В это время открылась дверь, и вошел Тенгиз Сухишвили – наш следователь и мой хороший друг.
– Чем занимаешься? – спросил он.
– Да вот беседую, – показал я рукой на Дорфмана.
– Придется прервать… – отрывисто бросил Тенгиз.
– Почему?
– Задание шефа. Нужно срочно в архиве собрать сведения об одном бандите, которого давно нет в живых.
– Зачем нам мертвый бандит, Тенгиз?
– Это у шефа спроси. Ему виднее.
– Как звали бандита? – быстро спросил я.
– Иса Патава, кажется… Давай собирайся, я жду. – И Тенгиз вышел из кабинета, аккуратно прикрыв дверь.
Этот спектакль мы с Тенгизом разыграли с умыслом. Он уже знал, что Дорфман сидит у меня.
– Извините, Борис Исаакович, – я встал из-за стола, – но должен срочно уехать. Ведь вы слышали наш, – помахал я рукой, – разговор. К вам вопросов уже нет, но, если понадобитесь, вынужден буду снова побеспокоить. Так что не уезжайте, пожалуйста, никуда. Если же вдруг придется, сообщите мне. Обязательно! – подчеркнул я.
– Куда я уеду, – сказал он негромко. – Уже нашел тихую пристань, и никогда ее не покину, будьте уверены.
На его лице ничего нельзя было прочесть – оно просто стало бесстрастным.
Ни в какой архив, конечно, я не поехал.
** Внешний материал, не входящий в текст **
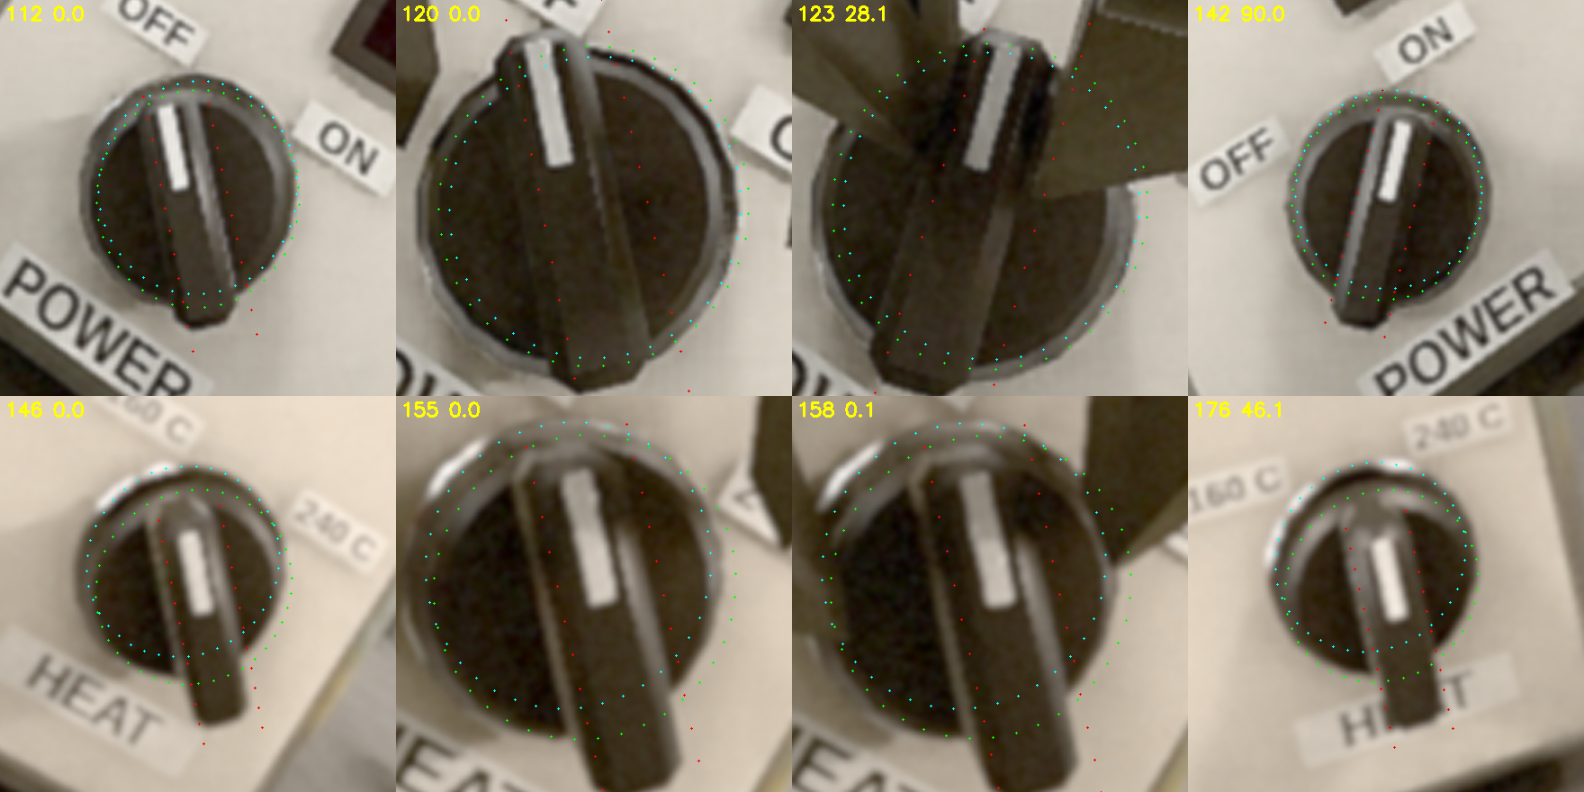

Собирался наведаться туда, но позднее, чтобы получить сведения не об Исааке Патаве, а о сыне его… Если Дорфман будет следить за мной, подумал я, пусть делает выводы, какие хочет.
Вечером позвонил Ахра:
– Ты у себя?
– Ну и вопрос.
– Извини… Жди, скоро подъеду и привезу кое-кого. Найди двух понятых. Или, может, ко мне приедешь? Пришлю машину…
В его кабинете сидел чернявый парень в джинсовой паре. Брюки крепко перехвачены солдатским ремнем.
– Вот, знакомься, – сделав широкий жест в сторону равнодушно посмотревшего на меня парня, сказал Ахра. – Золотых дел мастер, Нодар Бахия. Нодар, расскажи ему, – кивнул Ахра на меня, – что говорил мне. Его это тоже интересует. – Ахра подал мне фотокопию рисунка Перегудовой, после чего я стал о чем-то догадываться.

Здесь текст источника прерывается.